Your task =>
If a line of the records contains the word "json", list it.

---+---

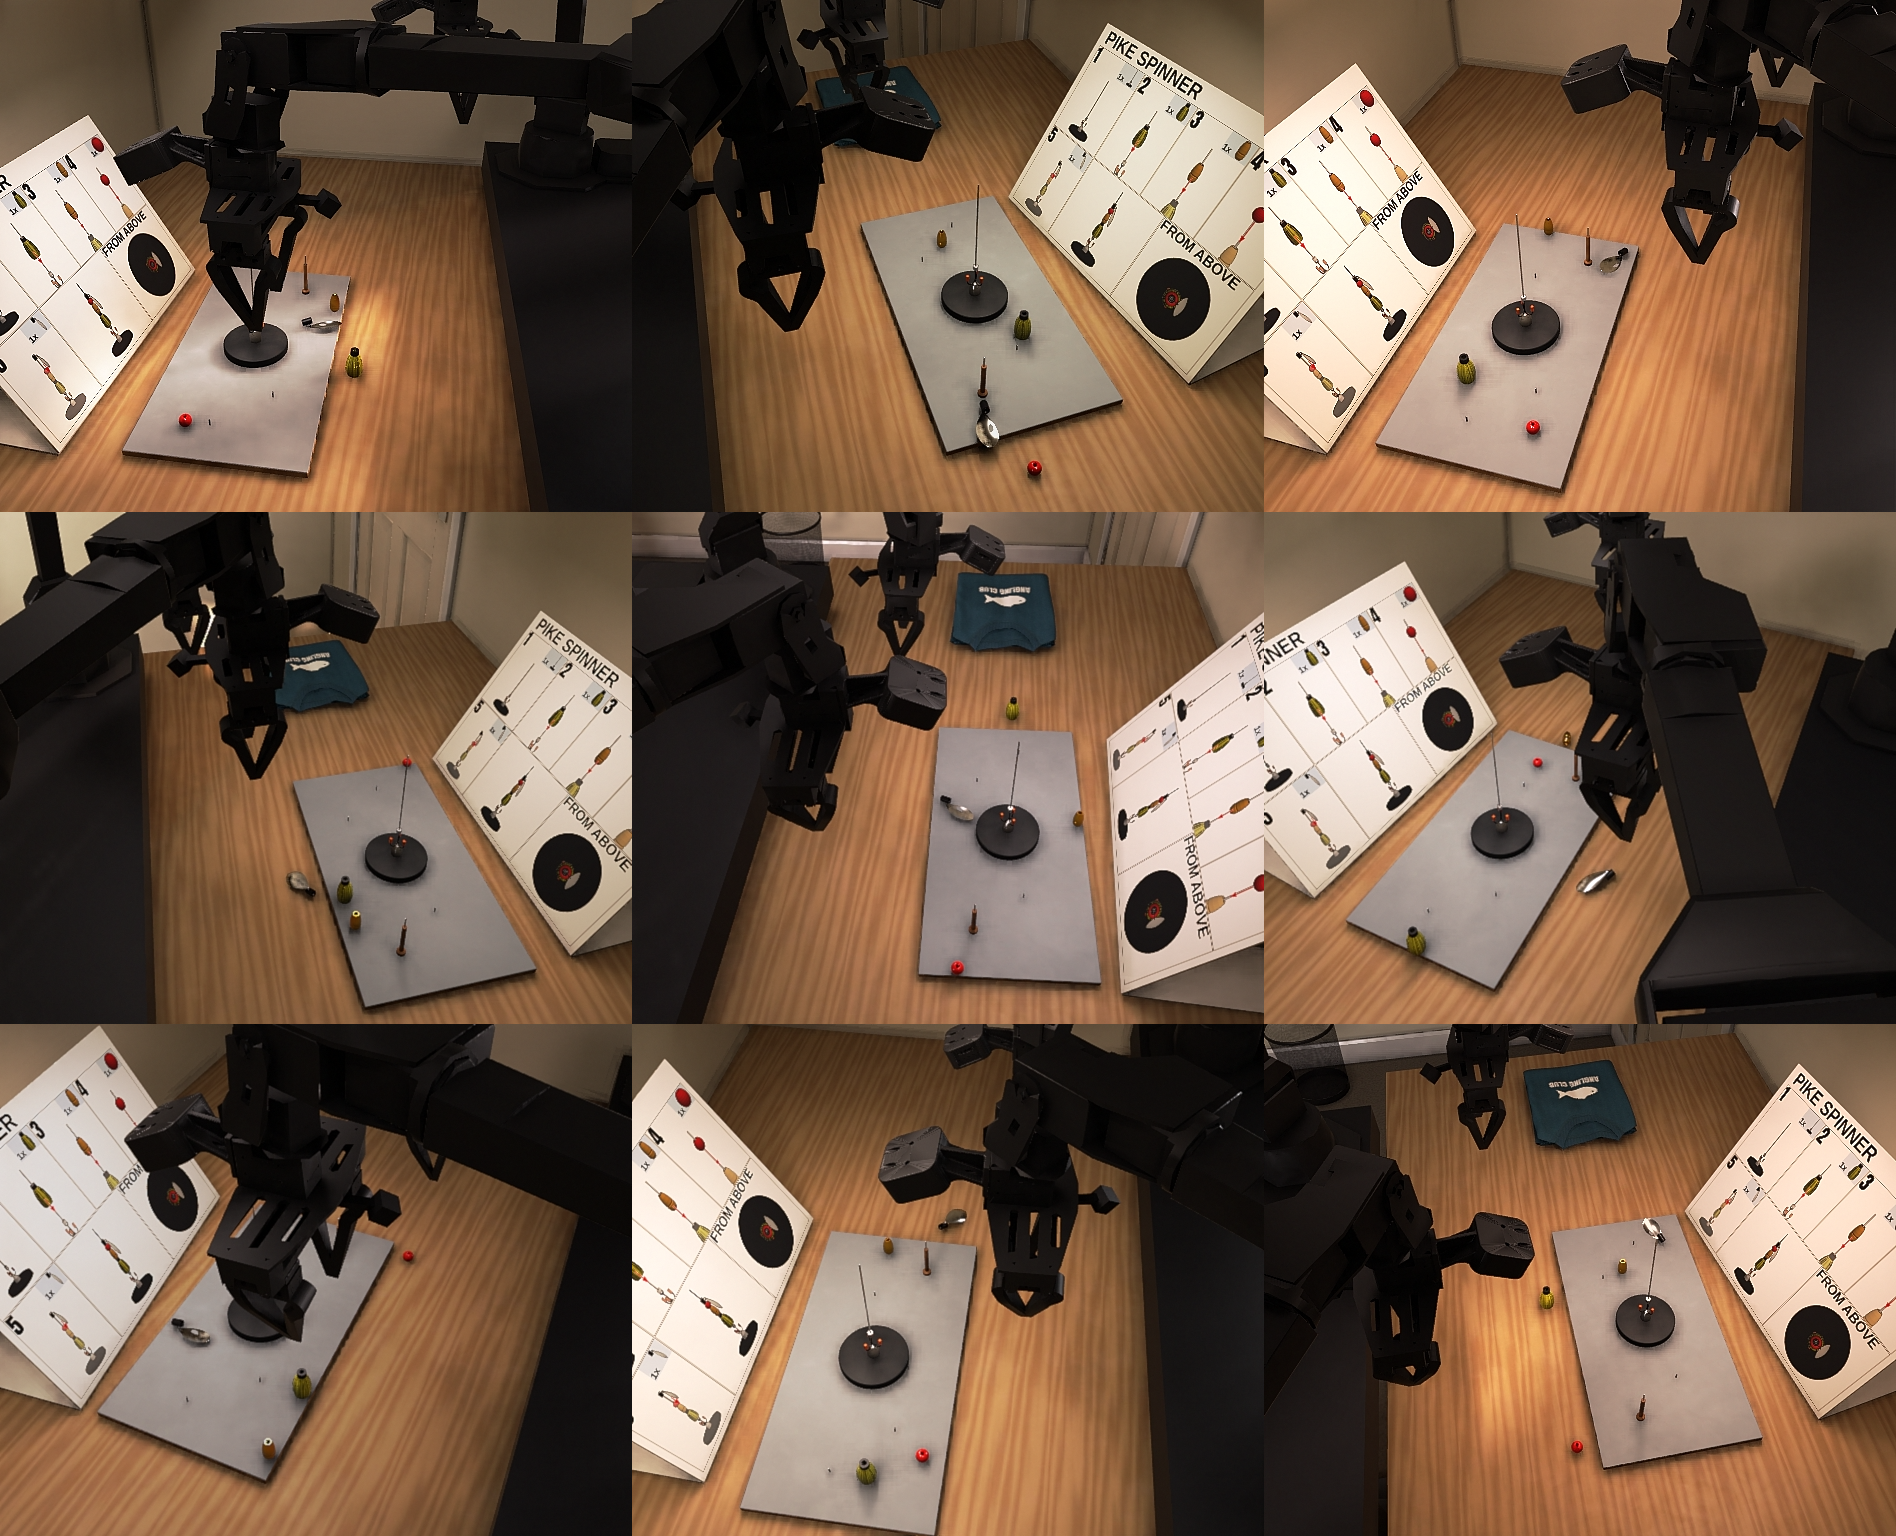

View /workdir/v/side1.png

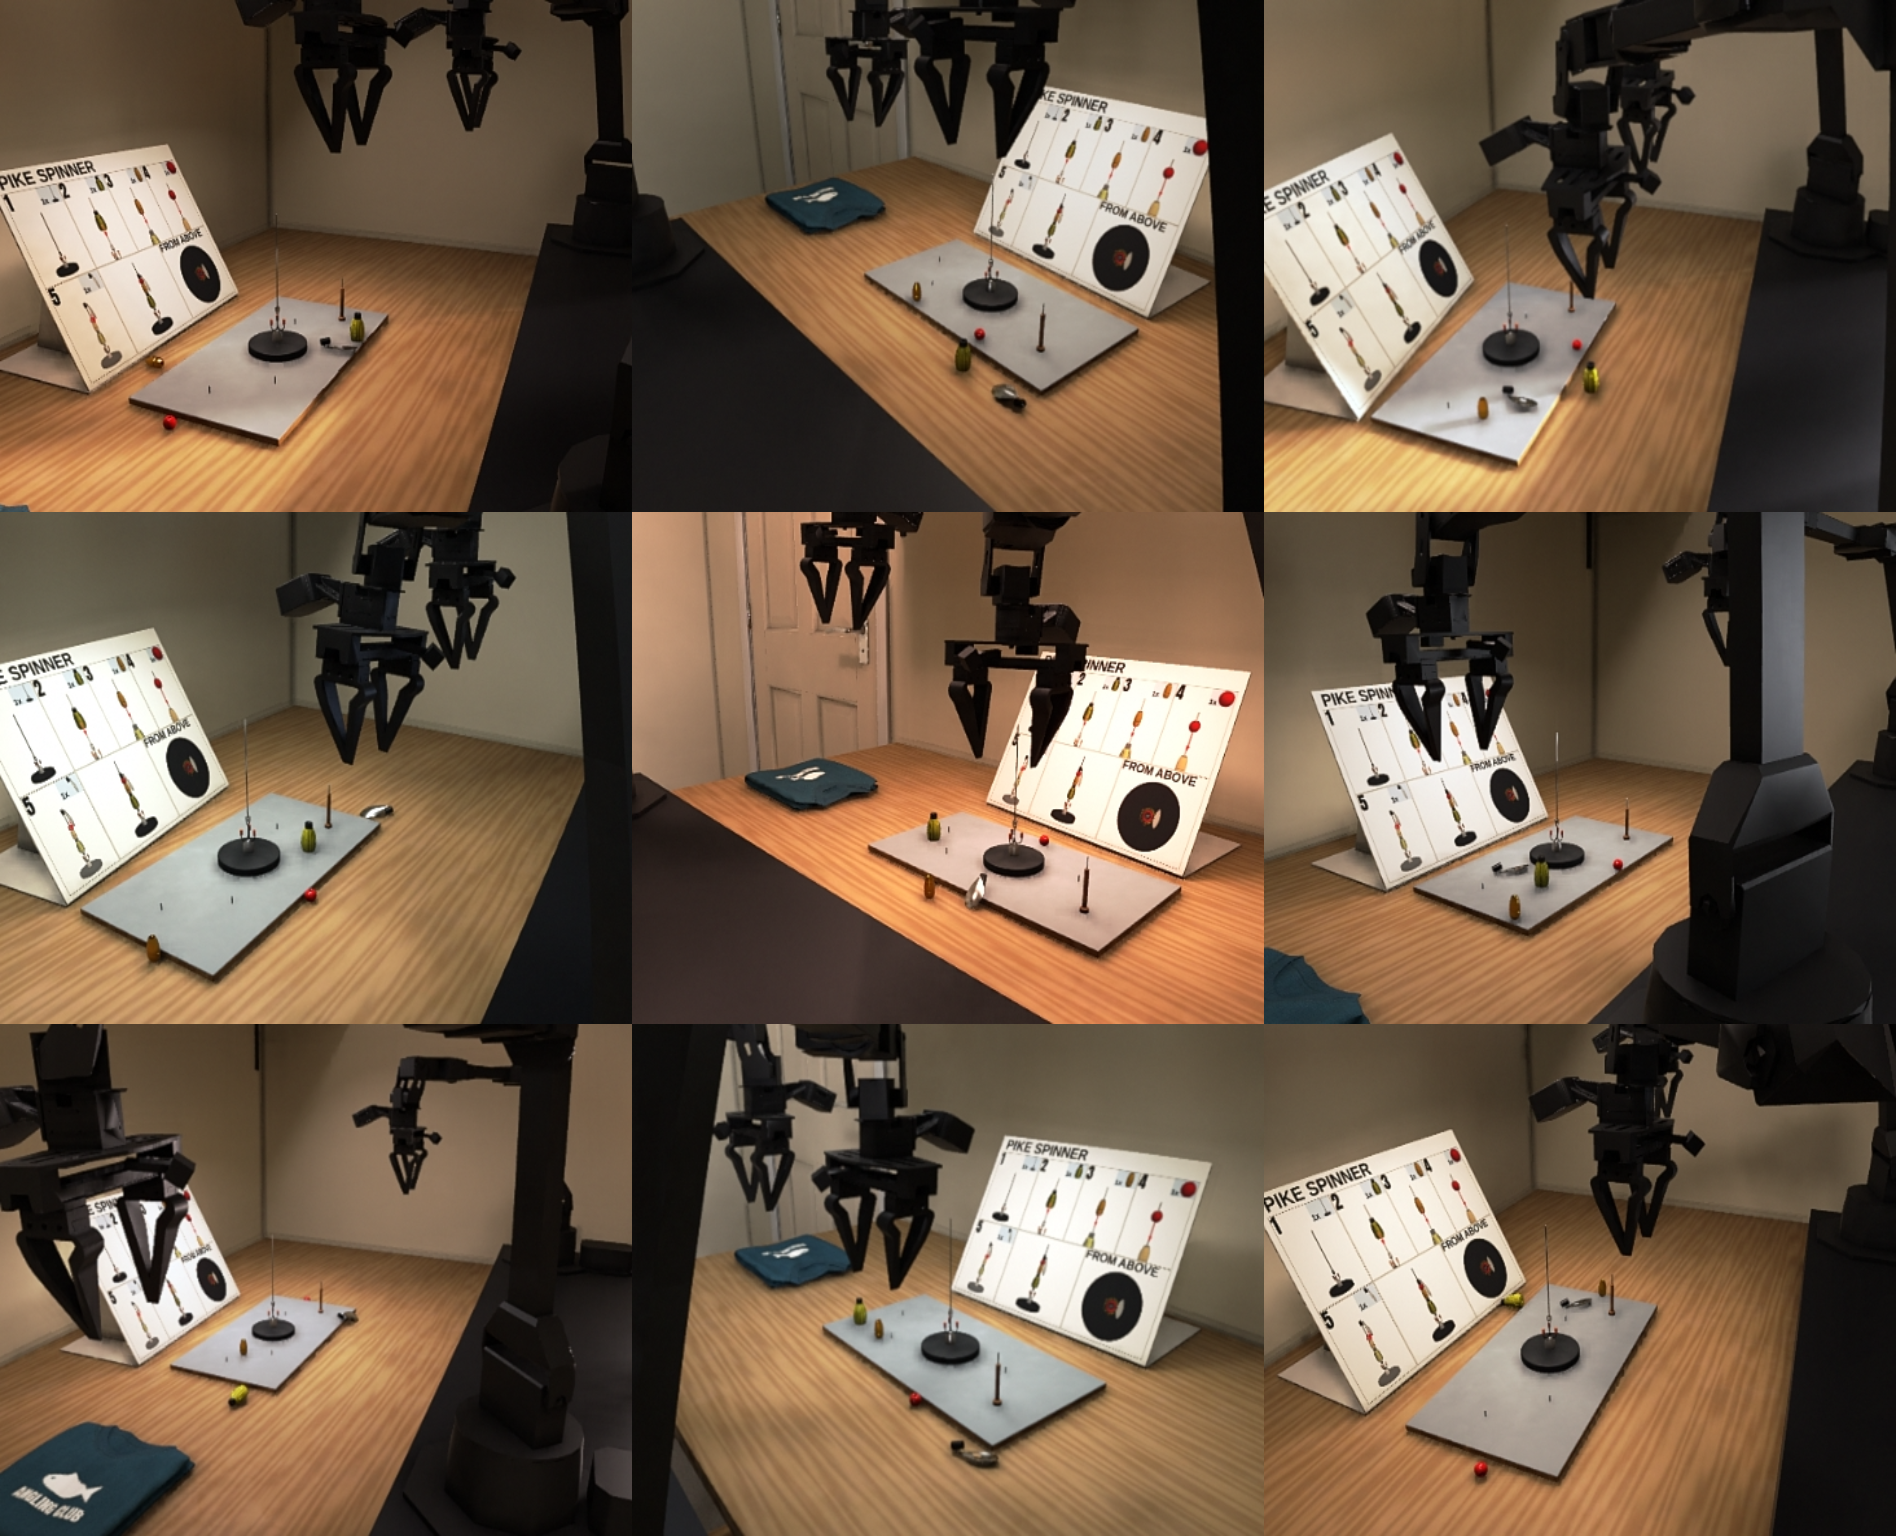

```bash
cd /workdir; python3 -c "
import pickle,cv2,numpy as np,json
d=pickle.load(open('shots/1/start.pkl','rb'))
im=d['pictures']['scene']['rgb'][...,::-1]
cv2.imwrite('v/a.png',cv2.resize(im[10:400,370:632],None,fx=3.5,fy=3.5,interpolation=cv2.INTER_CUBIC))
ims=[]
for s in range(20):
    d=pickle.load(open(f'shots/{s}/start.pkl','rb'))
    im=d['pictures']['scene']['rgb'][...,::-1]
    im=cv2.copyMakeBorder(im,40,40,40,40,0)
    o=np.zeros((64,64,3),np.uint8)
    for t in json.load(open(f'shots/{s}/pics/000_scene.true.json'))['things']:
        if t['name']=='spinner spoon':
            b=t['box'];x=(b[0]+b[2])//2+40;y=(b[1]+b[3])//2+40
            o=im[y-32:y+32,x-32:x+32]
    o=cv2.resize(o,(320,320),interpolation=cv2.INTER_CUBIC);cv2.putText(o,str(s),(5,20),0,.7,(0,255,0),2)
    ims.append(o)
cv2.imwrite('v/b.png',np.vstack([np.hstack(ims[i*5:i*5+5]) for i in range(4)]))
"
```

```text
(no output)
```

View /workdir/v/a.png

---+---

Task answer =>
import pickle,cv2,numpy as np,json
    for t in json.load(open(f'shots/{s}/pics/000_scene.true.json'))['things']:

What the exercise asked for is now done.